Each year, British Journal of Photography presents its Ones to Watch: a cohort of emerging photographers making outstanding work, selected from a list of over 450 nominations by the world’s leading artists, curators, gallerists, and academics. 

Over the last decade, many of BJP’s Ones to Watch have gone on to lead distinguished careers. Some of fashion photography’s most sought-after names – Nadine Ijiwere, Rafael Pavarotti, and Micaiah Carter, for example – as well as artists revered by the world’s leading galleries, including Jun Ahn, Daisuke Yokota and Charlie Engman. In the eyes of the industry’s leading figures, these are the emerging talents who are shaping the landscape of contemporary photography. 

This week, exclusively via OpenSea, 16 of this year’s talents are each selling a series of five images as unique NFT editions of one. Here, we speak to four of the photographers – Matthieu Croizier, Masha Svyatogor, Rehab Eldalil, and Muhammad Salah  – about their work, and why they have decided to branch into the world of NFTs. 

Matthieu Croizier (Switzerland)

“Croizier’s photographs destabilise a sense of perception. They are orientated in the physicality of the body, where he often creates tension and ambiguity, to reflect the complex and sensate experience of being human”

Gem Fletcher, writer and podcaster

Taking visual cues from an array of cultural sources, Matthieu Croizier lets his imagination guide his images. Inspired by everything from 19th century medical archives and freak shows to the writings of Virginie Despentes and cult classic horror like David Lynch’s Eraserhead, the 26-year-old ECAL graduate sees his work as a “love letter to the abnormal”, pushing back against vilification of the queer community.

“All of these images are part of my latest personal work Everything goes dark a little further down, which is very important for me,” says Croizier, who started the project in 2019, during the final year of his photography BA. “I have chosen them as I thought this could be a good opportunity to make them travel digitally, and to reach people that would not necessarily have encountered them in another context.”

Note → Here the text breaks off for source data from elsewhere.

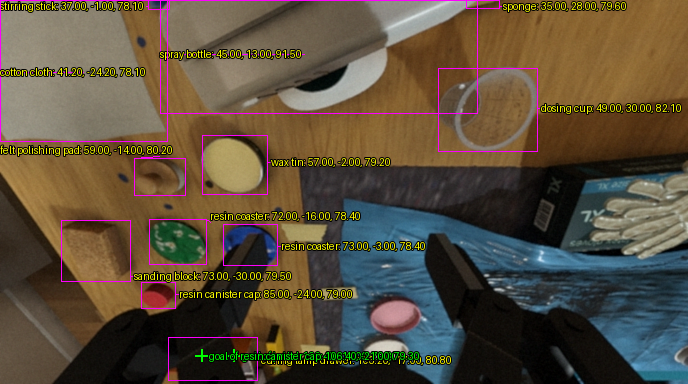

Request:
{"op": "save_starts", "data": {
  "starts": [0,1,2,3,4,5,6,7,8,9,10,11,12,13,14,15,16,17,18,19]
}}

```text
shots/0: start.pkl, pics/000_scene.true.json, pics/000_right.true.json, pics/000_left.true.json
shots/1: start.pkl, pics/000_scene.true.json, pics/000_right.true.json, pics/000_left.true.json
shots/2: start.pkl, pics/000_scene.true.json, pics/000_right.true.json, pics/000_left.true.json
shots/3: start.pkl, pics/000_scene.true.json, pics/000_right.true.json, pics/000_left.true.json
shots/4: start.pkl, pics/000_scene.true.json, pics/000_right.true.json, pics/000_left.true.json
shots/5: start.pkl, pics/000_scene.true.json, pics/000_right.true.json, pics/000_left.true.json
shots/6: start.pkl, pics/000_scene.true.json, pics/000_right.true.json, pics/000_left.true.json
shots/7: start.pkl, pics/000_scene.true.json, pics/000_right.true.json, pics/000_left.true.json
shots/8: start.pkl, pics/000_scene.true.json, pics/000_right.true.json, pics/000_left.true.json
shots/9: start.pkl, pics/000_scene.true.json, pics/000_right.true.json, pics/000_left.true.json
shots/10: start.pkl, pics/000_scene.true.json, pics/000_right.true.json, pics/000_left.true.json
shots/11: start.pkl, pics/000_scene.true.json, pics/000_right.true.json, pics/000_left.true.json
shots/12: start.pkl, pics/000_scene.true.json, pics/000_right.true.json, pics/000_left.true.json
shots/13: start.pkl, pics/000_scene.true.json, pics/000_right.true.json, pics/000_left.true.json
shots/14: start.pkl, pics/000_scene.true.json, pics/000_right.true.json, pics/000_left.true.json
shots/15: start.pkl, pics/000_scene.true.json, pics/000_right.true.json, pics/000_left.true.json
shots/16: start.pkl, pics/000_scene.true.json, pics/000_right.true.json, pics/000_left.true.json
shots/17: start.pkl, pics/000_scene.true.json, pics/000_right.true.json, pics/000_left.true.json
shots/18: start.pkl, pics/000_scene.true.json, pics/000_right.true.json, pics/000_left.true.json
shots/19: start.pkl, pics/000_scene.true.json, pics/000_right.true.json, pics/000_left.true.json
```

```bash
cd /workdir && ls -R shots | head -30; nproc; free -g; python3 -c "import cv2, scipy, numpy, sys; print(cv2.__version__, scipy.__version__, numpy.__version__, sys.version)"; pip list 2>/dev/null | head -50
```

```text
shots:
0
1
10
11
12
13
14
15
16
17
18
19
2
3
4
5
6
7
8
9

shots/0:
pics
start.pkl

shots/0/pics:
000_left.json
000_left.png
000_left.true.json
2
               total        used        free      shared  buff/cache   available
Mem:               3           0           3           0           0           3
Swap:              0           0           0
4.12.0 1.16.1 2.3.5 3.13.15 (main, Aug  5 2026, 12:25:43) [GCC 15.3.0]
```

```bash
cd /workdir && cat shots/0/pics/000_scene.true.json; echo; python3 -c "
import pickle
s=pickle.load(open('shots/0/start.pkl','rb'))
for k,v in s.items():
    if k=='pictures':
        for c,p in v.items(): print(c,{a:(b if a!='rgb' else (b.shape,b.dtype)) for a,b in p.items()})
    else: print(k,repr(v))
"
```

Read more about Croizier’s work here.

Masha Svyatogor (Belarus)

“Masha is intelligent in how she uses the language that is open to her. While she uses archival pictures, it’s not an archive project. Her work is political; it’s about the totalitarian regime but also about art and the role of art under such a regime.”

Andrei Liankevich, managing director and founder of Month of Photography in Minsk

Masha Svyatogor reflects on Soviet imagery and contemporary life in Minsk, Belarus, where she resides, through the use of collage.”It’s unsafe to live there now, in addition to the lack of financial security and prospects,” she says. Indeed, Belarus is authoritarian, and its leader, Alexander Lukashenko, has been described as “Europe’s last dictator”.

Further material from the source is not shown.